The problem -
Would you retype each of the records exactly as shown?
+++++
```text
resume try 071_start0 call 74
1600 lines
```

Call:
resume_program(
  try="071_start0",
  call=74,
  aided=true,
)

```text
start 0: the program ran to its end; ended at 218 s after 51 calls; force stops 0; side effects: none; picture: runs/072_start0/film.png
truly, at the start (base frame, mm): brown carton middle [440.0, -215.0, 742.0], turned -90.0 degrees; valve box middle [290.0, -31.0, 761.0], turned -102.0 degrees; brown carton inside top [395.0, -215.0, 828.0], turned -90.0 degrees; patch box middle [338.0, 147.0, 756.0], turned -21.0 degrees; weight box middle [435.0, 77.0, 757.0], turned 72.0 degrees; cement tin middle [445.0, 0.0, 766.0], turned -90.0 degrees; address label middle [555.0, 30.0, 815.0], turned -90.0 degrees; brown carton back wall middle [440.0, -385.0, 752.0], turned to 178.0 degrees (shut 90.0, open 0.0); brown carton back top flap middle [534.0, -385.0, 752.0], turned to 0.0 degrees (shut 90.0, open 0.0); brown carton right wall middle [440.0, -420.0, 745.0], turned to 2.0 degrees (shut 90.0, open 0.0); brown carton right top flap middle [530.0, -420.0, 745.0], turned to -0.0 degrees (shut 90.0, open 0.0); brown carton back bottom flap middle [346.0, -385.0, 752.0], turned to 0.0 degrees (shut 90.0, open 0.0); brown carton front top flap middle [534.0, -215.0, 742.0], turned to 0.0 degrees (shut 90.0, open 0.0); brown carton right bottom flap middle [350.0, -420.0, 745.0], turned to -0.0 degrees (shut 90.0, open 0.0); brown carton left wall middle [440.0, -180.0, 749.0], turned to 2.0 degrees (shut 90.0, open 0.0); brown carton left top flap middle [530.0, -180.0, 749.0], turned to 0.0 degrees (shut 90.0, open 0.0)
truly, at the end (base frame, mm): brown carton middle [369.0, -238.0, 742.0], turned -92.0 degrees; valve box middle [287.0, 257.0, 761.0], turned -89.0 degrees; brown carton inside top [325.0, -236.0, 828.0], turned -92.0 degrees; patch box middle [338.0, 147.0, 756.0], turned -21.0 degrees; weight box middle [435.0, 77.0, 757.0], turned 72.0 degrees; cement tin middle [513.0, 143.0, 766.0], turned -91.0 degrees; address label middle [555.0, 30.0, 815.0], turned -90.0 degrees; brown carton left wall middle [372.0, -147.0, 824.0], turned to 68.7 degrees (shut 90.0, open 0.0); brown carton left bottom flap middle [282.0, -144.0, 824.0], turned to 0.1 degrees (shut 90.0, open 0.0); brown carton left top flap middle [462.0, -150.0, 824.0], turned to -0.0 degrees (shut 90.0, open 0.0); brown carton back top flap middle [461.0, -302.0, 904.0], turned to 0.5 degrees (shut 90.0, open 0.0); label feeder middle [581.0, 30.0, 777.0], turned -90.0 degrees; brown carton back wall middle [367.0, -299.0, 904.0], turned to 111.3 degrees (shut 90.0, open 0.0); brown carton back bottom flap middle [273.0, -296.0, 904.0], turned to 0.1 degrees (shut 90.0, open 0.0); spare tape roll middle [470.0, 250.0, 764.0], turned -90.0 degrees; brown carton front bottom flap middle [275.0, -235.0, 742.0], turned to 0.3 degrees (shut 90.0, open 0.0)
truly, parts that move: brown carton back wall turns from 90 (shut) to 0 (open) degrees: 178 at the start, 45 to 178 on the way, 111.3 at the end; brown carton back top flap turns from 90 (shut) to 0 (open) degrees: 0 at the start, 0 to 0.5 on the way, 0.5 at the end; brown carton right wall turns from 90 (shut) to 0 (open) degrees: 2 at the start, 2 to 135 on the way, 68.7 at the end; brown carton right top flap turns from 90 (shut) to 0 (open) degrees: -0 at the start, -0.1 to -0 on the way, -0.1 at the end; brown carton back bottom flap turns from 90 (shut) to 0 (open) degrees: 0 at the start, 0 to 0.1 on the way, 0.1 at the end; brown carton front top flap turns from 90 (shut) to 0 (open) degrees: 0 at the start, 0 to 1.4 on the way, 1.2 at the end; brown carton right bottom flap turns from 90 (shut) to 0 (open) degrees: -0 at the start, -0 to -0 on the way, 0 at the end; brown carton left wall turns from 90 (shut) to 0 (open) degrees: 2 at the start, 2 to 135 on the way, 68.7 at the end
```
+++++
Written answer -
```text
resume try 071_start0 call 74
1600 lines
```

Call:
resume_program(
  try="071_start0",
  call=74,
  aided=true,
)

```text
start 0: the program ran to its end; ended at 218 s after 51 calls; force stops 0; side effects: none; picture: runs/072_start0/film.png
truly, at the start (base frame, mm): brown carton middle [440.0, -215.0, 742.0], turned -90.0 degrees; valve box middle [290.0, -31.0, 761.0], turned -102.0 degrees; brown carton inside top [395.0, -215.0, 828.0], turned -90.0 degrees; patch box middle [338.0, 147.0, 756.0], turned -21.0 degrees; weight box middle [435.0, 77.0, 757.0], turned 72.0 degrees; cement tin middle [445.0, 0.0, 766.0], turned -90.0 degrees; address label middle [555.0, 30.0, 815.0], turned -90.0 degrees; brown carton back wall middle [440.0, -385.0, 752.0], turned to 178.0 degrees (shut 90.0, open 0.0); brown carton back top flap middle [534.0, -385.0, 752.0], turned to 0.0 degrees (shut 90.0, open 0.0); brown carton right wall middle [440.0, -420.0, 745.0], turned to 2.0 degrees (shut 90.0, open 0.0); brown carton right top flap middle [530.0, -420.0, 745.0], turned to -0.0 degrees (shut 90.0, open 0.0); brown carton back bottom flap middle [346.0, -385.0, 752.0], turned to 0.0 degrees (shut 90.0, open 0.0); brown carton front top flap middle [534.0, -215.0, 742.0], turned to 0.0 degrees (shut 90.0, open 0.0); brown carton right bottom flap middle [350.0, -420.0, 745.0], turned to -0.0 degrees (shut 90.0, open 0.0); brown carton left wall middle [440.0, -180.0, 749.0], turned to 2.0 degrees (shut 90.0, open 0.0); brown carton left top flap middle [530.0, -180.0, 749.0], turned to 0.0 degrees (shut 90.0, open 0.0)
truly, at the end (base frame, mm): brown carton middle [369.0, -238.0, 742.0], turned -92.0 degrees; valve box middle [287.0, 257.0, 761.0], turned -89.0 degrees; brown carton inside top [325.0, -236.0, 828.0], turned -92.0 degrees; patch box middle [338.0, 147.0, 756.0], turned -21.0 degrees; weight box middle [435.0, 77.0, 757.0], turned 72.0 degrees; cement tin middle [513.0, 143.0, 766.0], turned -91.0 degrees; address label middle [555.0, 30.0, 815.0], turned -90.0 degrees; brown carton left wall middle [372.0, -147.0, 824.0], turned to 68.7 degrees (shut 90.0, open 0.0); brown carton left bottom flap middle [282.0, -144.0, 824.0], turned to 0.1 degrees (shut 90.0, open 0.0); brown carton left top flap middle [462.0, -150.0, 824.0], turned to -0.0 degrees (shut 90.0, open 0.0); brown carton back top flap middle [461.0, -302.0, 904.0], turned to 0.5 degrees (shut 90.0, open 0.0); label feeder middle [581.0, 30.0, 777.0], turned -90.0 degrees; brown carton back wall middle [367.0, -299.0, 904.0], turned to 111.3 degrees (shut 90.0, open 0.0); brown carton back bottom flap middle [273.0, -296.0, 904.0], turned to 0.1 degrees (shut 90.0, open 0.0); spare tape roll middle [470.0, 250.0, 764.0], turned -90.0 degrees; brown carton front bottom flap middle [275.0, -235.0, 742.0], turned to 0.3 degrees (shut 90.0, open 0.0)
truly, parts that move: brown carton back wall turns from 90 (shut) to 0 (open) degrees: 178 at the start, 45 to 178 on the way, 111.3 at the end; brown carton back top flap turns from 90 (shut) to 0 (open) degrees: 0 at the start, 0 to 0.5 on the way, 0.5 at the end; brown carton right wall turns from 90 (shut) to 0 (open) degrees: 2 at the start, 2 to 135 on the way, 68.7 at the end; brown carton right top flap turns from 90 (shut) to 0 (open) degrees: -0 at the start, -0.1 to -0 on the way, -0.1 at the end; brown carton back bottom flap turns from 90 (shut) to 0 (open) degrees: 0 at the start, 0 to 0.1 on the way, 0.1 at the end; brown carton front top flap turns from 90 (shut) to 0 (open) degrees: 0 at the start, 0 to 1.4 on the way, 1.2 at the end; brown carton right bottom flap turns from 90 (shut) to 0 (open) degrees: -0 at the start, -0 to -0 on the way, 0 at the end; brown carton left wall turns from 90 (shut) to 0 (open) degrees: 2 at the start, 2 to 135 on the way, 68.7 at the end
```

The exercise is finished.